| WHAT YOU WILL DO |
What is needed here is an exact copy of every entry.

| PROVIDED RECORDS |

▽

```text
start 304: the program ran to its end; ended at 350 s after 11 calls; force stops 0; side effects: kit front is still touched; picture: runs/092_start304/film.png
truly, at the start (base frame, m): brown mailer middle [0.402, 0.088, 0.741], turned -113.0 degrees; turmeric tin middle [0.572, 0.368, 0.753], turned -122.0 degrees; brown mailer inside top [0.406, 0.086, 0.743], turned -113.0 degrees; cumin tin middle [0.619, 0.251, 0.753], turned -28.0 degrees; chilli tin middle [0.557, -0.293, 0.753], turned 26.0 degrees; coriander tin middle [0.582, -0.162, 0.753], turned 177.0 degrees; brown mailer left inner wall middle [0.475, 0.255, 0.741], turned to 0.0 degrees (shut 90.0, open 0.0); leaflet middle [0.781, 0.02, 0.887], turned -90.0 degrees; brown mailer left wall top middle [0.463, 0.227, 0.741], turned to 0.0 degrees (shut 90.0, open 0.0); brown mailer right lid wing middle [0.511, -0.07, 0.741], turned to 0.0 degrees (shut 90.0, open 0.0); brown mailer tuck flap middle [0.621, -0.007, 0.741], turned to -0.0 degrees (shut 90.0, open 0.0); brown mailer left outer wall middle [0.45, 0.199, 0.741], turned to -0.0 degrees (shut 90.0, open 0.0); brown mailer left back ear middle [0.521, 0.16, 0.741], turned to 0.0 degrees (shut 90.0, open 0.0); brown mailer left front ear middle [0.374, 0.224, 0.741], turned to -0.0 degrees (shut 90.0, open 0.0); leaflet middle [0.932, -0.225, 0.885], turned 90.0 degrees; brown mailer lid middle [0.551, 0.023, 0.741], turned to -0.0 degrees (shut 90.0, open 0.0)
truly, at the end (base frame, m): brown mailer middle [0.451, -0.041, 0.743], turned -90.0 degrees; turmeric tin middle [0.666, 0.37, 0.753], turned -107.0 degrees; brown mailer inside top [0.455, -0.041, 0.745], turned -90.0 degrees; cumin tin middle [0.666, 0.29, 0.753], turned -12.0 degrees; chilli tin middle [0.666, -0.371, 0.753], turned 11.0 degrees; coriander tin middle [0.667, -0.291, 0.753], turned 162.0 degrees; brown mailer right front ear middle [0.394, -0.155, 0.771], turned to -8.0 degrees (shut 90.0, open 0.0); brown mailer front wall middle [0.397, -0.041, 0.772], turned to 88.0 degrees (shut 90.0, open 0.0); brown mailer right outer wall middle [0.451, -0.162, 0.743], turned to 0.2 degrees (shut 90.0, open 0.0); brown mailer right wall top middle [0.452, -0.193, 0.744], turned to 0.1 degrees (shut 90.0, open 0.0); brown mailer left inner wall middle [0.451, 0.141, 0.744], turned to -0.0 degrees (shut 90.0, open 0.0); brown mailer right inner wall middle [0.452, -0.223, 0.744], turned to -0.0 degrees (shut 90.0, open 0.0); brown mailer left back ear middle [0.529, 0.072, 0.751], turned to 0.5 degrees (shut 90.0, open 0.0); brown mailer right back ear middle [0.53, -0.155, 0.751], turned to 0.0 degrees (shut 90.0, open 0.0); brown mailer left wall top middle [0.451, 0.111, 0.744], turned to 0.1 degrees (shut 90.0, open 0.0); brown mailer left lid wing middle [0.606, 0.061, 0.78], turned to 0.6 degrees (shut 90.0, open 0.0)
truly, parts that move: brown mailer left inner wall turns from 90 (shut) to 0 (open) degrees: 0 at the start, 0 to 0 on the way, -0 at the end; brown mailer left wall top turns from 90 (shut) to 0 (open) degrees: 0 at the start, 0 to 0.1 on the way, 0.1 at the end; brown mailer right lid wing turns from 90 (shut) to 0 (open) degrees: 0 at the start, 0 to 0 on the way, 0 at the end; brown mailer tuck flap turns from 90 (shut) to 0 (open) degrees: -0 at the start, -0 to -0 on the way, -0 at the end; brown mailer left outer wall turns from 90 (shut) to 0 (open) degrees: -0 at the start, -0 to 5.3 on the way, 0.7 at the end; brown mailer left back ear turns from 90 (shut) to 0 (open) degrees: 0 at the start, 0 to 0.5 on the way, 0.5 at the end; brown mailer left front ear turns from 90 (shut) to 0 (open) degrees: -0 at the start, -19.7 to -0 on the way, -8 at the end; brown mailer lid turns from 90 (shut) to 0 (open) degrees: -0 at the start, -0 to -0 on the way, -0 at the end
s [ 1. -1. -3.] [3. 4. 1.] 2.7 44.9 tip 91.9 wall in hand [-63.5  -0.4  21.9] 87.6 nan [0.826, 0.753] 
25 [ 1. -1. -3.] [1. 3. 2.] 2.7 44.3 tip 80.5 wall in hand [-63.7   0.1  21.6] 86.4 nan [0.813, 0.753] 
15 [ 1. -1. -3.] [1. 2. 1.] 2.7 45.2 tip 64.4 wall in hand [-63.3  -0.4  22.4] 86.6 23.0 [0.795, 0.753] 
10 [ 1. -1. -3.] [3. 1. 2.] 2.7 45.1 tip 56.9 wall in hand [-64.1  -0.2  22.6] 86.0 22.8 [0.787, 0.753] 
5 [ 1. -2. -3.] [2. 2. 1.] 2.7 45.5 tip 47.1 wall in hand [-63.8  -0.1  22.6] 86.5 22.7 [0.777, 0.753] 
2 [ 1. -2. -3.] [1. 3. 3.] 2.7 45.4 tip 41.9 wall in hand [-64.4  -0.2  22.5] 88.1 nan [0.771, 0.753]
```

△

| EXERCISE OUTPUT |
```text
start 304: the program ran to its end; ended at 350 s after 11 calls; force stops 0; side effects: kit front is still touched; picture: runs/092_start304/film.png
truly, at the start (base frame, m): brown mailer middle [0.402, 0.088, 0.741], turned -113.0 degrees; turmeric tin middle [0.572, 0.368, 0.753], turned -122.0 degrees; brown mailer inside top [0.406, 0.086, 0.743], turned -113.0 degrees; cumin tin middle [0.619, 0.251, 0.753], turned -28.0 degrees; chilli tin middle [0.557, -0.293, 0.753], turned 26.0 degrees; coriander tin middle [0.582, -0.162, 0.753], turned 177.0 degrees; brown mailer left inner wall middle [0.475, 0.255, 0.741], turned to 0.0 degrees (shut 90.0, open 0.0); leaflet middle [0.781, 0.02, 0.887], turned -90.0 degrees; brown mailer left wall top middle [0.463, 0.227, 0.741], turned to 0.0 degrees (shut 90.0, open 0.0); brown mailer right lid wing middle [0.511, -0.07, 0.741], turned to 0.0 degrees (shut 90.0, open 0.0); brown mailer tuck flap middle [0.621, -0.007, 0.741], turned to -0.0 degrees (shut 90.0, open 0.0); brown mailer left outer wall middle [0.45, 0.199, 0.741], turned to -0.0 degrees (shut 90.0, open 0.0); brown mailer left back ear middle [0.521, 0.16, 0.741], turned to 0.0 degrees (shut 90.0, open 0.0); brown mailer left front ear middle [0.374, 0.224, 0.741], turned to -0.0 degrees (shut 90.0, open 0.0); leaflet middle [0.932, -0.225, 0.885], turned 90.0 degrees; brown mailer lid middle [0.551, 0.023, 0.741], turned to -0.0 degrees (shut 90.0, open 0.0)
truly, at the end (base frame, m): brown mailer middle [0.451, -0.041, 0.743], turned -90.0 degrees; turmeric tin middle [0.666, 0.37, 0.753], turned -107.0 degrees; brown mailer inside top [0.455, -0.041, 0.745], turned -90.0 degrees; cumin tin middle [0.666, 0.29, 0.753], turned -12.0 degrees; chilli tin middle [0.666, -0.371, 0.753], turned 11.0 degrees; coriander tin middle [0.667, -0.291, 0.753], turned 162.0 degrees; brown mailer right front ear middle [0.394, -0.155, 0.771], turned to -8.0 degrees (shut 90.0, open 0.0); brown mailer front wall middle [0.397, -0.041, 0.772], turned to 88.0 degrees (shut 90.0, open 0.0); brown mailer right outer wall middle [0.451, -0.162, 0.743], turned to 0.2 degrees (shut 90.0, open 0.0); brown mailer right wall top middle [0.452, -0.193, 0.744], turned to 0.1 degrees (shut 90.0, open 0.0); brown mailer left inner wall middle [0.451, 0.141, 0.744], turned to -0.0 degrees (shut 90.0, open 0.0); brown mailer right inner wall middle [0.452, -0.223, 0.744], turned to -0.0 degrees (shut 90.0, open 0.0); brown mailer left back ear middle [0.529, 0.072, 0.751], turned to 0.5 degrees (shut 90.0, open 0.0); brown mailer right back ear middle [0.53, -0.155, 0.751], turned to 0.0 degrees (shut 90.0, open 0.0); brown mailer left wall top middle [0.451, 0.111, 0.744], turned to 0.1 degrees (shut 90.0, open 0.0); brown mailer left lid wing middle [0.606, 0.061, 0.78], turned to 0.6 degrees (shut 90.0, open 0.0)
truly, parts that move: brown mailer left inner wall turns from 90 (shut) to 0 (open) degrees: 0 at the start, 0 to 0 on the way, -0 at the end; brown mailer left wall top turns from 90 (shut) to 0 (open) degrees: 0 at the start, 0 to 0.1 on the way, 0.1 at the end; brown mailer right lid wing turns from 90 (shut) to 0 (open) degrees: 0 at the start, 0 to 0 on the way, 0 at the end; brown mailer tuck flap turns from 90 (shut) to 0 (open) degrees: -0 at the start, -0 to -0 on the way, -0 at the end; brown mailer left outer wall turns from 90 (shut) to 0 (open) degrees: -0 at the start, -0 to 5.3 on the way, 0.7 at the end; brown mailer left back ear turns from 90 (shut) to 0 (open) degrees: 0 at the start, 0 to 0.5 on the way, 0.5 at the end; brown mailer left front ear turns from 90 (shut) to 0 (open) degrees: -0 at the start, -19.7 to -0 on the way, -8 at the end; brown mailer lid turns from 90 (shut) to 0 (open) degrees: -0 at the start, -0 to -0 on the way, -0 at the end
s [ 1. -1. -3.] [3. 4. 1.] 2.7 44.9 tip 91.9 wall in hand [-63.5  -0.4  21.9] 87.6 nan [0.826, 0.753] 
25 [ 1. -1. -3.] [1. 3. 2.] 2.7 44.3 tip 80.5 wall in hand [-63.7   0.1  21.6] 86.4 nan [0.813, 0.753] 
15 [ 1. -1. -3.] [1. 2. 1.] 2.7 45.2 tip 64.4 wall in hand [-63.3  -0.4  22.4] 86.6 23.0 [0.795, 0.753] 
10 [ 1. -1. -3.] [3. 1. 2.] 2.7 45.1 tip 56.9 wall in hand [-64.1  -0.2  22.6] 86.0 22.8 [0.787, 0.753] 
5 [ 1. -2. -3.] [2. 2. 1.] 2.7 45.5 tip 47.1 wall in hand [-63.8  -0.1  22.6] 86.5 22.7 [0.777, 0.753] 
2 [ 1. -2. -3.] [1. 3. 3.] 2.7 45.4 tip 41.9 wall in hand [-64.4  -0.2  22.5] 88.1 nan [0.771, 0.753]
```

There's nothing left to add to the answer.